Fechámos um ano em que a Saúde Global conheceu marcos e desafios.


Assistimos, finalmente, e após três anos de crise, à declaração do fim da Emergência de Saúde Pública de âmbito Internacional (PHEIC) causada pela pandemia de COVID-19, marcando um ponto de viragem. Foi igualmente declarado o fim da PHEIC pelo surto de Mpox. Novas vacinas contra a malária, contra a dengue e contra a meningite foram aprovadas e começaram a ser distribuídas. Vários países alcançaram marcos importantes com a eliminação da malária ou doenças tropicais negligenciadas. Estamos agora nos estágios finais dos esforços para erradicar a poliomielite e mais de 30 países introduziram a vacina contra o HPV.

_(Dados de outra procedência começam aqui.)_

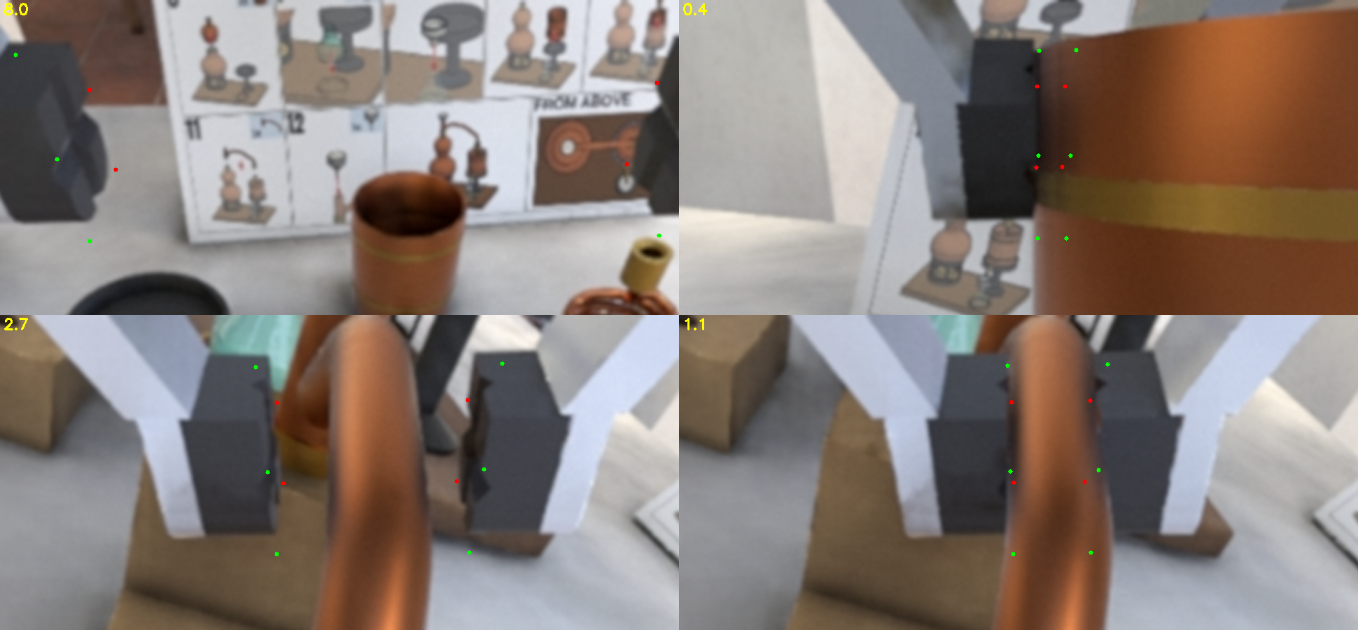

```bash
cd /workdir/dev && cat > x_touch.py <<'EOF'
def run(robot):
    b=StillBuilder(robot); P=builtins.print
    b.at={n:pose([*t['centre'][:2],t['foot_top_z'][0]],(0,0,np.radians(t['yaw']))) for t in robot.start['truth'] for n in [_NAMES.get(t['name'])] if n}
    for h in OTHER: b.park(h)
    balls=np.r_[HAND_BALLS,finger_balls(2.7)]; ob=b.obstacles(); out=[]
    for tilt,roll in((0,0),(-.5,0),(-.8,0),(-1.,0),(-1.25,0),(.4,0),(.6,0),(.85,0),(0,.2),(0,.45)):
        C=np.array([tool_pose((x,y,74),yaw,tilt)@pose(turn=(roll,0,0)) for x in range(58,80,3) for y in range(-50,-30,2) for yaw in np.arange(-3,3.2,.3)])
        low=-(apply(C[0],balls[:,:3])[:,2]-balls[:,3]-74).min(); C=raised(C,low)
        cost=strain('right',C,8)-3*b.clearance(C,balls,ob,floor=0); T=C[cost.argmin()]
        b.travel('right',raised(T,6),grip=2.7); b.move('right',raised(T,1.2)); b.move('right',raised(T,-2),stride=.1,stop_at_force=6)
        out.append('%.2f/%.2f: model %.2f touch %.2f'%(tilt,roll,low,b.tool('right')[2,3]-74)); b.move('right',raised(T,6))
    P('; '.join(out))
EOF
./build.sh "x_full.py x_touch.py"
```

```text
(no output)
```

O consumo de tabaco diminuiu em 150 países, resultando numa redução global de 19 milhões de fumadores nos últimos dois anos. Avançámos no combate às gorduras trans, com seis países a implementarem proibições ou limites no ano passado e outros sete a aplicarem-nos. Estão em curso esforços para combater a subnutrição e a obesidade infantil, promover o aleitamento materno, aumentar os impostos sobre substâncias nocivas, regulamentar o marketing alimentar dirigido a crianças, incentivar a atividade física e aumentar a segurança rodoviária. Vários países desenvolveram planos de ação "Uma Só Saúde" reconhecendo a ligação entre a saúde dos seres humanos, dos animais e do ambiente. O impacto da crise climática na saúde ganhou (finalmente!) particular destaque na agenda da COP28, com uma declaração global sobre clima e saúde.


Por fim, no ano em que a Organização Mundial de Saúde celebrou o seu 75.º aniversário, a Assembleia Mundial da Saúde reconheceu os esforços coletivos dos profissionais de saúde, parceiros e atores na persecução de "Saúde para Todos" e a Assembleia Geral das Nações Unidas debateu uma agenda cheia de temas de saúde, comprometendo-se a promover a cobertura universal de saúde, acabar com a tuberculose e prevenir futuras pandemias.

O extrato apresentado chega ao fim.